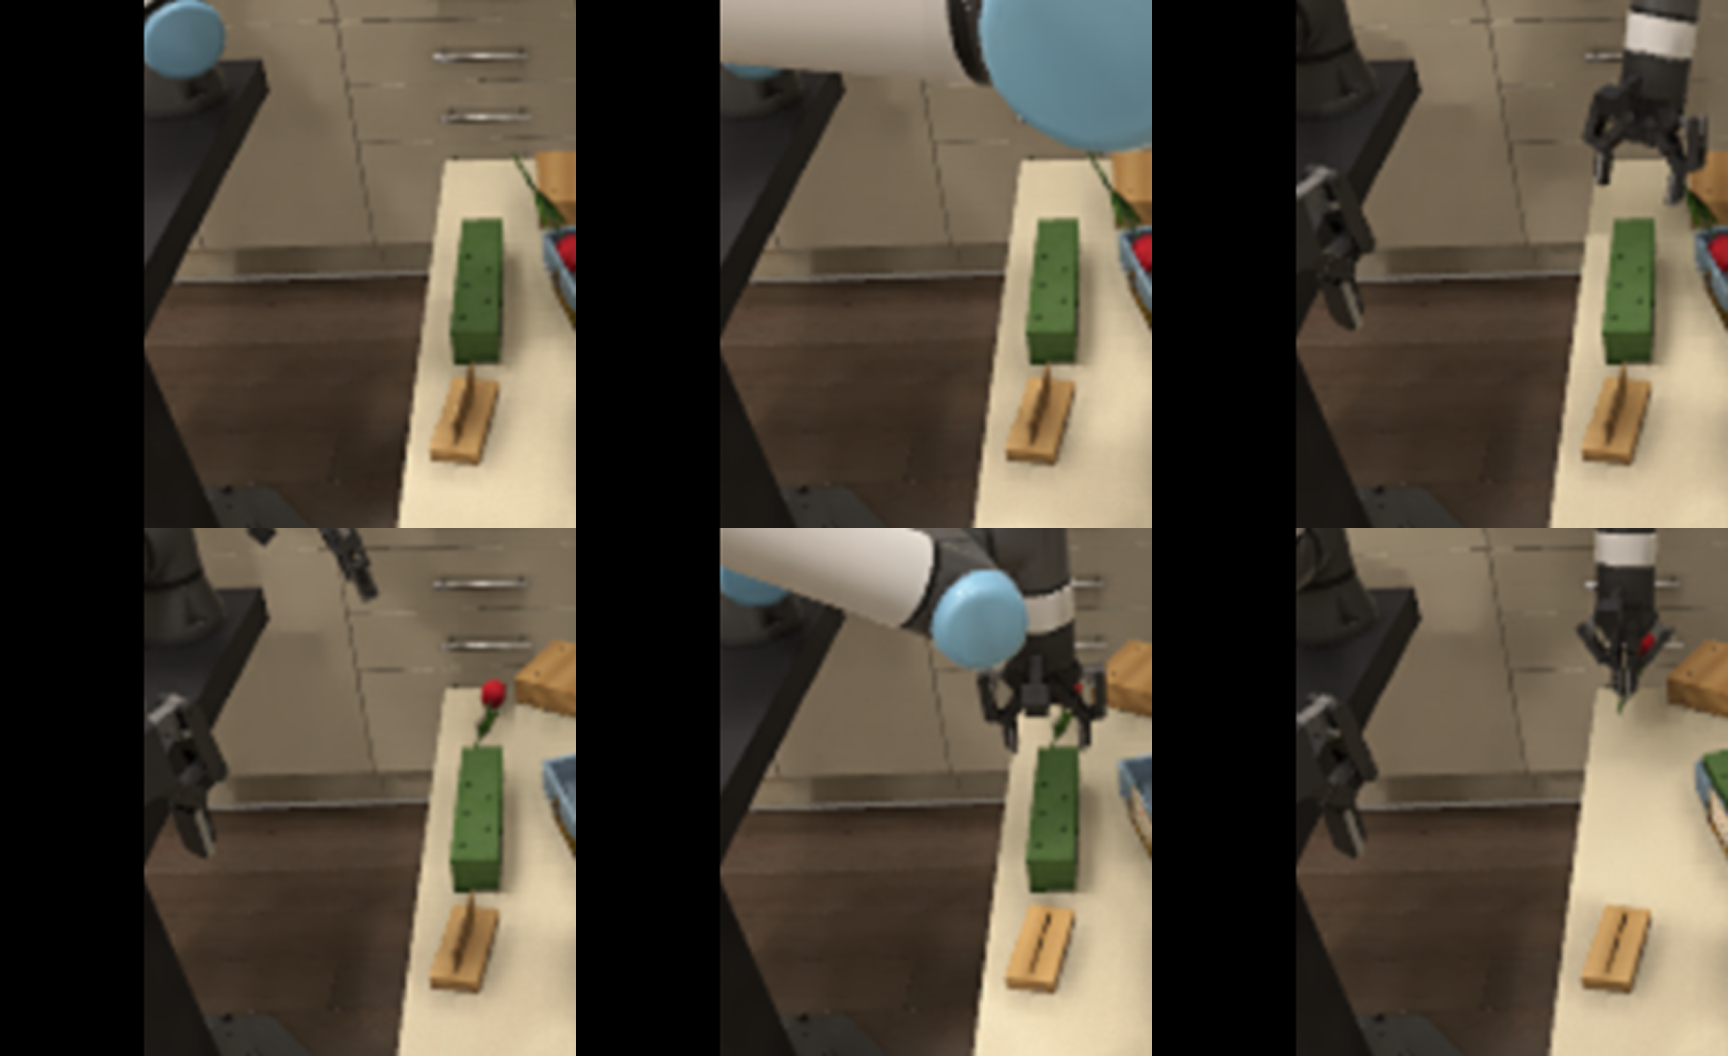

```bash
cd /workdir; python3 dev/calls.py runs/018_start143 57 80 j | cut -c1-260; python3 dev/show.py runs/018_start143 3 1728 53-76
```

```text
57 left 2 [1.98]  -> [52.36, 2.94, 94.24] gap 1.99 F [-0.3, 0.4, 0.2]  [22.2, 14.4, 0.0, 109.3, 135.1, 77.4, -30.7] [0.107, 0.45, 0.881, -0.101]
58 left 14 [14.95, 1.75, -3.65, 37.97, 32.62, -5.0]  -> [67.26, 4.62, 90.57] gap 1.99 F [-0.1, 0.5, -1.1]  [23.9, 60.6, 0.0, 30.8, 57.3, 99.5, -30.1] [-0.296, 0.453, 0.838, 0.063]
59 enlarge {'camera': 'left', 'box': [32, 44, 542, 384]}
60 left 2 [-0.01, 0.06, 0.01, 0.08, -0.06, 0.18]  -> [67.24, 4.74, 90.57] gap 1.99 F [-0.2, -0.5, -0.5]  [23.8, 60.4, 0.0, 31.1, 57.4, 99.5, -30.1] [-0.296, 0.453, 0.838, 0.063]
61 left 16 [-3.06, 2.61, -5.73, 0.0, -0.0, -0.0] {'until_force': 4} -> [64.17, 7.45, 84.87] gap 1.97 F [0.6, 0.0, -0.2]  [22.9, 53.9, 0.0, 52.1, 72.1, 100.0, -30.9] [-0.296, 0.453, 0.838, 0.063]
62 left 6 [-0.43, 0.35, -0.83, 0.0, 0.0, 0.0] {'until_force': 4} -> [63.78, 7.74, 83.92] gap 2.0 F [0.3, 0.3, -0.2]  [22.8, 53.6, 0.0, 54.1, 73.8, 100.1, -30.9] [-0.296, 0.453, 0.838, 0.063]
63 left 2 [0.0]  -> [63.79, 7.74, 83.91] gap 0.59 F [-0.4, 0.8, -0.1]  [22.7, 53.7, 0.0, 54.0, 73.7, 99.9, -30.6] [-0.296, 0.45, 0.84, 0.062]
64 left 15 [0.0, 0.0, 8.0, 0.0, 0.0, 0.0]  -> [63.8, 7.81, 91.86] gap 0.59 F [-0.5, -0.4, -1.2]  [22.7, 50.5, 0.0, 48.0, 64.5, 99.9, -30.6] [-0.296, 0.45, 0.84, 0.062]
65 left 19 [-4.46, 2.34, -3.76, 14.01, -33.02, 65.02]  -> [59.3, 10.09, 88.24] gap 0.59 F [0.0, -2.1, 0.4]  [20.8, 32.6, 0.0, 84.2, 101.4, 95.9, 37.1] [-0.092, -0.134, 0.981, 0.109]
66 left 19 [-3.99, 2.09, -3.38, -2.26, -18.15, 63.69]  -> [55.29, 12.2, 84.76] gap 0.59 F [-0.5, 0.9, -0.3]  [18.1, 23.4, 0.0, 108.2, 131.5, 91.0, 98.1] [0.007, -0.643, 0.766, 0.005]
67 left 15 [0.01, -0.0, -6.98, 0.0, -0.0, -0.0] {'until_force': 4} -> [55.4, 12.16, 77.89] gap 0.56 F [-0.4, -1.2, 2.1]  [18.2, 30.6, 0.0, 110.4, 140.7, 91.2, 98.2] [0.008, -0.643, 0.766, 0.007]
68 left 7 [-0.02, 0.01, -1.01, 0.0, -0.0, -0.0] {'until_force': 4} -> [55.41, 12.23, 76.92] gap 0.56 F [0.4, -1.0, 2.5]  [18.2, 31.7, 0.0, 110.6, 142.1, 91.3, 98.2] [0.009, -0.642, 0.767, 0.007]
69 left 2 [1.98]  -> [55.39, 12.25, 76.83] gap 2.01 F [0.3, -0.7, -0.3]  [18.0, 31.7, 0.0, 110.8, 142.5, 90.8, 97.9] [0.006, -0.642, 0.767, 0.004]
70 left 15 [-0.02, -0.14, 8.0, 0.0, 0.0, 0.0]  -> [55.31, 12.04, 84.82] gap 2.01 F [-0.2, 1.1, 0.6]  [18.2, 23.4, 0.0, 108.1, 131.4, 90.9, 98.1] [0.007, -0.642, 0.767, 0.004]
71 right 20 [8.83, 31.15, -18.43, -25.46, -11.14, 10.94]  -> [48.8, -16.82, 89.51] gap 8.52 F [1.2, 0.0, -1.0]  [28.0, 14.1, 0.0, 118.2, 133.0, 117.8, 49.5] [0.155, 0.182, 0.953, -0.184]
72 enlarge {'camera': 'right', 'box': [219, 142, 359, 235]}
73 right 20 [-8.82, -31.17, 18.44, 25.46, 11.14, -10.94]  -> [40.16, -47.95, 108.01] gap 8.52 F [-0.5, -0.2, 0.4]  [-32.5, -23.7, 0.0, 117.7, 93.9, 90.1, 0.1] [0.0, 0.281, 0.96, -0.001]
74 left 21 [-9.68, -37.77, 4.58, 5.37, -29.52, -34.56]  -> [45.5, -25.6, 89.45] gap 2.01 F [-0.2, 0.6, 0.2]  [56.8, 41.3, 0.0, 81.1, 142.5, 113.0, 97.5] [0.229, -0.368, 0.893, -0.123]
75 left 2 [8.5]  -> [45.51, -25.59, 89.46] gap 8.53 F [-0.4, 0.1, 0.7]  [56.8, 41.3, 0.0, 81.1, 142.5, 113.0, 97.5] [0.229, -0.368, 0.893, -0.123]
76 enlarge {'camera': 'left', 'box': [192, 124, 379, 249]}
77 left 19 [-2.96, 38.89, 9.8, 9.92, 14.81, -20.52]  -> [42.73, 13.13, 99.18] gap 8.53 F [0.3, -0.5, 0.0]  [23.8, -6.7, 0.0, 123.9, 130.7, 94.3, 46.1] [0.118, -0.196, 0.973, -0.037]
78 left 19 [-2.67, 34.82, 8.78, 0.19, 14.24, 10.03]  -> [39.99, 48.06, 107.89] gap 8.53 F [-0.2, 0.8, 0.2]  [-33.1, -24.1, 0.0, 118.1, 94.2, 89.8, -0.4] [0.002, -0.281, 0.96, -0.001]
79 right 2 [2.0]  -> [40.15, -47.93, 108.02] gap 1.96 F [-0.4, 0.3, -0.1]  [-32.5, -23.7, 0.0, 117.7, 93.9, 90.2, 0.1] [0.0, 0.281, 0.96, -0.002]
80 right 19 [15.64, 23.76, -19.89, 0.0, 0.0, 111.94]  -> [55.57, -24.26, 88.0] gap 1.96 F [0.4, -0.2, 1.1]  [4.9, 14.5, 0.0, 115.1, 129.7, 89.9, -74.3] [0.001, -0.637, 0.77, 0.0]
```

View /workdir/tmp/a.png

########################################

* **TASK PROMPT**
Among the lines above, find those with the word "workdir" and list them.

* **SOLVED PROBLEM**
cd /workdir; python3 dev/calls.py runs/018_start143 57 80 j | cut -c1-260; python3 dev/show.py runs/018_start143 3 1728 53-76
View /workdir/tmp/a.png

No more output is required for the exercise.